Evaluation of an in-house pan-Malassezia quantitative PCR in human clinical samples.

ABSTRACT

Althought Malassezia spp. have been involved in various pathologies, they are an integral part of the cutaneous, gut, oral, ears, nose and throat (ENT) mycobiota. Since Malassezia are difficult to grow in culture, unexhaustive molecular biology methods have been developed to detect them. The aim of the study was to evaluate an in-house pan-Malassezia quantitative polymerase chain reaction (panM-qPCR) on various clinical human samples and determine Malassezia burden in various human mycobiota. The panM-qPCR was designed to target the repeated 28S rDNA gene from all Malassezia species. We used the assay to quantify the Malassezia burden on 361 samples from 161 subjects (80 skin swabs from 10 healthy volunteers (HV), 13 samples from 2 seborrheic dermatitis patients (SD), 90 skin samples from 19 burned patients, 119 stool samples from 89 immunocompromised patients, 59 ENT samples from 41 patients). For HV, the amount of Malassezia was different according to the swabbed areas. Quantification cycle (Cq) in SD is lower than in HV. In burned patients, Cq was significantly lower compared to HV. In stool samples, 6.7% were positive for Malassezia spp. with a high Cq. For the ENT area, a higher proportion of positive specimens were detected in ear samples than in nose samples. Our findings emphasized the importance of qPCR, confirming elevated Malassezia spp. levels on individuals' faces and scalps, increased burden in SD patients and in severely burnt patients than in HV. The pan-MqPCR appears to be a promising tool for studying Malassezia in various human mycobiota.

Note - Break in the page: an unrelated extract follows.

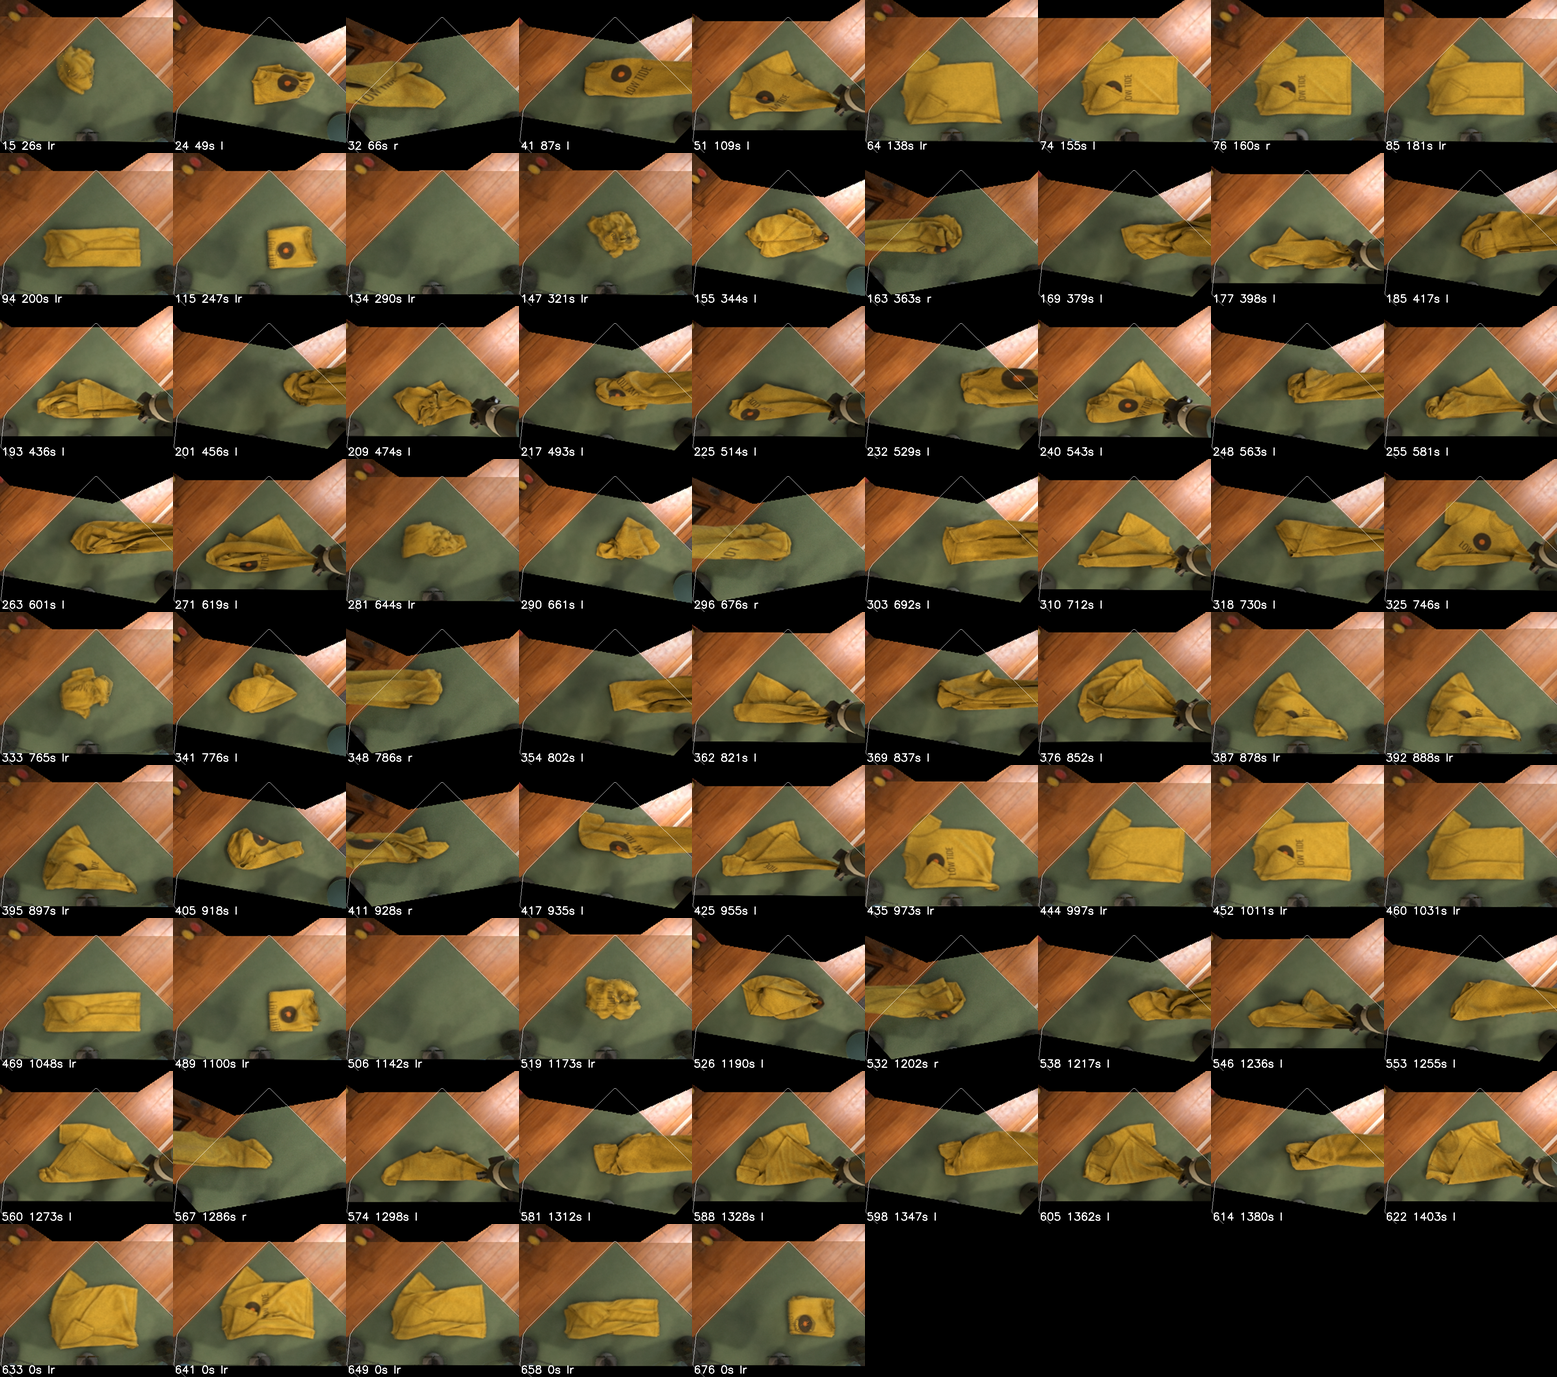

Malassezia species are ubiquitous members of various human microbiomes, including cutaneous and mucosal sites. While these fungi have been implicated in several pathologies, their presence as commensals complicates their study, especially due to difficulties in culturing them in vitro. This has necessitated the development of molecular techniques to detect and quantify Malassezia species directly from clinical samples. In this study, we report on the development and application of an in-house pan-Malassezia quantitative PCR (panM-qPCR) assay. This assay targets the conserved 28S rDNA gene across all known Malassezia species, allowing for a broad-spectrum detection approach. We applied this panM-qPCR to a diverse set of clinical samples, totaling 361 specimens from 161 subjects, encompassing healthy individuals, patients with seborrheic dermatitis, burn victims, and immunocompromised individuals. Our results indicate variable Malassezia loads on different skin sites of healthy volunteers, with significantly lower quantification cycle (Cq) values observed in seborrheic dermatitis patients, suggesting an increased fungal burden. Burn patients also showed a marked increase in Malassezia spp. levels compared to healthy individuals. Stool samples demonstrated a low prevalence (6.7%) of Malassezia spp., but with high Cq values when present. Notably, ear samples revealed a higher positivity rate compared to nasal samples. The findings highlight the practicality and sensitivity of qPCR for elucidating the Malassezia burden across various human samples. This molecular approach confirms the differential colonization of Malassezia spp. in different clinical contexts. The panM-qPCR offers a promising approach for comprehensive mycobiota research, particularly in conditions where culture-based methods fall short.